Bugüne kadar
kaygının hep ürküten taraflarını okuduysanız ya da yaşadıysanız, bugün sizi
biraz gülümseteyim. Yüksek düzeyde kaygının yaşam kalitemizi düşürmesinin
aksine, belli oranda kaygının da hayatımıza kattığı olumlu yanları var. Yaşam enerjisi,
problem çözme becerileri, karar verme hızı, tedbir durumları ve hatta liderlik
yeteneğine etkisi… Kaygı, hepimizi olmasa da pek çoğumuzu aslında ışıldatıyor.
Şaşırdınız değil mi? Bugüne kadar stresin, kaygının aslında kötü bir şey olduğu
vurgulanırken, ben çıktım ve kaygı birçoğumuzda iyi bir şeydir diyorum. Arada
bir huni ile dolaşsam da bunu bir süredir okuduklarımdan derleyerek söylüyorum.
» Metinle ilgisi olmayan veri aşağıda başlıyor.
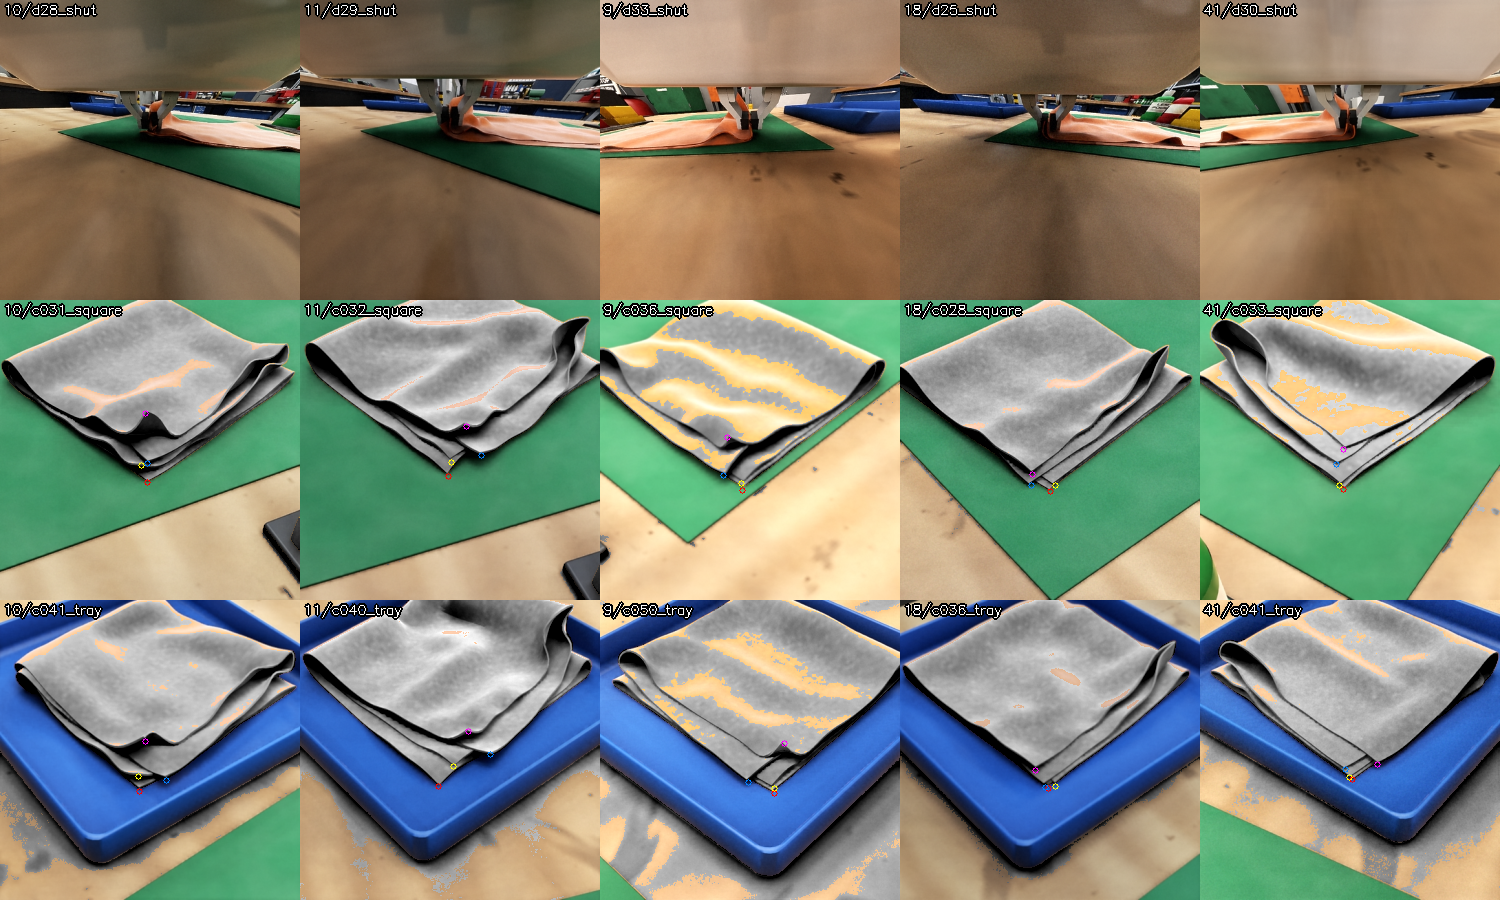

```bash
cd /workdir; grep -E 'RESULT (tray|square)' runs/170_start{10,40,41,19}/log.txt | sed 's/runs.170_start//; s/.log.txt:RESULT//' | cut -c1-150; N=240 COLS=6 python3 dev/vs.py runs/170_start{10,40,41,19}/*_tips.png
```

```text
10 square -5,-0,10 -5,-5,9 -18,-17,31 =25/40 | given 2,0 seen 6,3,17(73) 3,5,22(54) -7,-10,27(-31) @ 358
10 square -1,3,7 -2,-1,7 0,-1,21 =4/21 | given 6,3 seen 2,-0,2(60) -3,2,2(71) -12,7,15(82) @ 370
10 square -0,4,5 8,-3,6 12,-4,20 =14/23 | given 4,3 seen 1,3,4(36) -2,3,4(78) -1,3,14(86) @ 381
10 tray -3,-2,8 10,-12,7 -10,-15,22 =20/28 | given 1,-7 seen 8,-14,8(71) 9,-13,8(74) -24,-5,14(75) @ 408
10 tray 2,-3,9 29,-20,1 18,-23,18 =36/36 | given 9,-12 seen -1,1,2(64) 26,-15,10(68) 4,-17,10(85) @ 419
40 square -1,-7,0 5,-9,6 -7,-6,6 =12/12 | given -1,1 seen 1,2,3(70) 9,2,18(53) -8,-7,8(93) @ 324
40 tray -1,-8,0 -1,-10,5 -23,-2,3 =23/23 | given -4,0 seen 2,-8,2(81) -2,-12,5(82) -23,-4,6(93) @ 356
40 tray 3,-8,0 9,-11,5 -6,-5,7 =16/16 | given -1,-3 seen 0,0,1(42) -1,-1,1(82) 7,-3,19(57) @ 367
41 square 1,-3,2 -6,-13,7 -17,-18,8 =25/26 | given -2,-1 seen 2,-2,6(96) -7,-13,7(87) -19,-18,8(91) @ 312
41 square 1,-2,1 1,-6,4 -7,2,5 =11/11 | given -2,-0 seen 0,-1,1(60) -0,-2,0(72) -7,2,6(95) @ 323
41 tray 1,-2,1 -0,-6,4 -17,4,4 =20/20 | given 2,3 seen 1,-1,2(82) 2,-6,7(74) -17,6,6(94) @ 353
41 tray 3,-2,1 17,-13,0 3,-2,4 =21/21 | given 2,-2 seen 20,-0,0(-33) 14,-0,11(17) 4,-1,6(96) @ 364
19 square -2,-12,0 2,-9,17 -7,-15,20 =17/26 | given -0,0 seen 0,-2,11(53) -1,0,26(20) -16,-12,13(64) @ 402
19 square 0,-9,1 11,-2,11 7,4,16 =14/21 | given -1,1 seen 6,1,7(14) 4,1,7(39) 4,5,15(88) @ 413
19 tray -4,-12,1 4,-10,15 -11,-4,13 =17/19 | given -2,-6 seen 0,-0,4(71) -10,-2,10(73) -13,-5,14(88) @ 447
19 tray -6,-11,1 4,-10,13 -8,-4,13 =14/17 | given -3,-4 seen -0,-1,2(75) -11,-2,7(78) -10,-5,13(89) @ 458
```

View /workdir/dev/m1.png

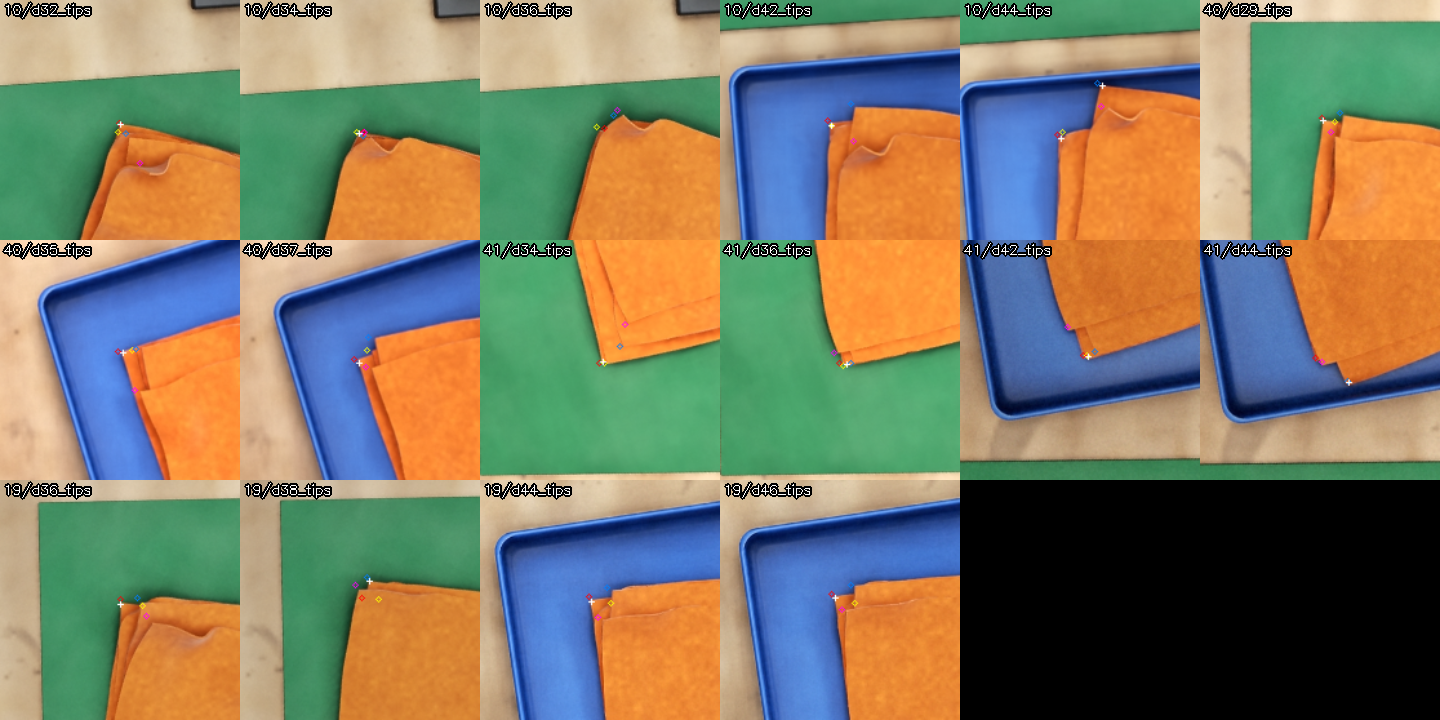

Yalnız özellikle vurgulamak istediğim bir durum var: burada bahsi geçen yüksek
düzeyde kaygı değil. Eğer hayatınızı etkileyecek düzeyde kaygılıysanız, bir
uzmandan destek almanızda fayda var.
Kaygı, günlük
hayatımızda bazen bize tehlike sinyalleri vererek, tehdit içeren durumlara
karşı uyarıcı bir özellik taşıyor. Böylece ortaya çıkan olumsuz koşullarla baş
edebilmemizi sağlıyor. Diyelim ki yolda yürürken biraz ilerde kavga eden
insanlar gördünüz, toplanan kalabalık, yükselen sesler size orada tehlikenin
boyutlarına dair ipuçları veriyor. Tehlikenin büyük olduğunu fark ettiğiniz
anda, yolunuzu değiştirmez misiniz? İşte gözle görünmez sorunlarda da kaygı
düzeyiniz devreye girerek sizi oradan uzaklaştırıyor. Ayrıca size zarar
verebilecek durumları da daha açık bir şekilde görmenizi sağlıyor. Kaygı
hissiyatımıza sağlık o zaman, değil mi?
Motivasyonu
besleyen nedenlerden biri de kaygı diyor değerli uzmanlar. Bir konu üzerinde
çalışmaya devam edebilmek, bir sorun oluştuğunda üstesinden gelebilmek için
çaba sarf edebilmek, tatlı kaygımız sayesinde oluyor. Bunu sadece hislerimizle
de yapmıyoruz üstelik! Hormonlarımız da devreye giriyor: Kaygı durumunda ortaya
çıkan fizyolojik belirtiler –kalp atışında hızlanma, gözbebeklerinin büyümesi,
nefes alış verişinde düzensizlik gibi – adrenalin hormonunun salgılanmasını
sağlıyor ve bu da bizi daha güçlü hale getiriyor. Yani bedenimiz de bize “daha
güçlü olup, savaşabilmen için destek timi devrede!” sinyali veriyor. Bunun yanı
sıra, endorfin, seretonin ve dopamin hormonları düzeyinde artışa sebep olarak,
sakin kalabilmemiz için bize uygun ortamı oluşturuyor. Böylece hayata dair
motive oluyor ve heyecanımızı koruyoruz.
İnsan
ilişkilerinde de şaşırtıcı etkilerle karşı karşıyız! Liderlik özelliği olan
insanların da kaygılı oldukları, üstelik bu sayede empati düzeyi daha yüksek,
dikkatli ve hızlı karar veren, harika problem çözücüler olarak işlerini
yönettikleri görülüyor. Tabi kaygılı insanların utanç duygusuna sahip olması,
diğer insanlara karşı güvenilir olduklarını da gösteriyor.
Gelelim en
önemli noktalardan birine: SINAV KAYGISI! Aşırı olmadığı sürece başarıyı
tetiklediğini ve başarısız olma ihtimalini ortadan kaldırdığını söylesem! Sınavlardan
önce kaygınızı sevin, çünkü sizi olası olumsuz durumlardan koruyacak. Pamuklara
sarıp “Ah sen ne sevimli şeymişsin kaygı.” dediniz mi içinizden? Rahatça
söyleyin ve gülümseyin, kaygının hayatınıza kattığı güzellikleri düşünün. Hayatımızı
renklendiren bu durum İngilizce “Eustress”, Türkçe Östres olarak ifade
ediliyor. Ben bu duruma “Sempatik Stres” demeyi tercih ettim kendimce.
Okuduklarımdan
yola çıkarak, benim de Sempatik Stres durumlarına eklemek istediklerim var.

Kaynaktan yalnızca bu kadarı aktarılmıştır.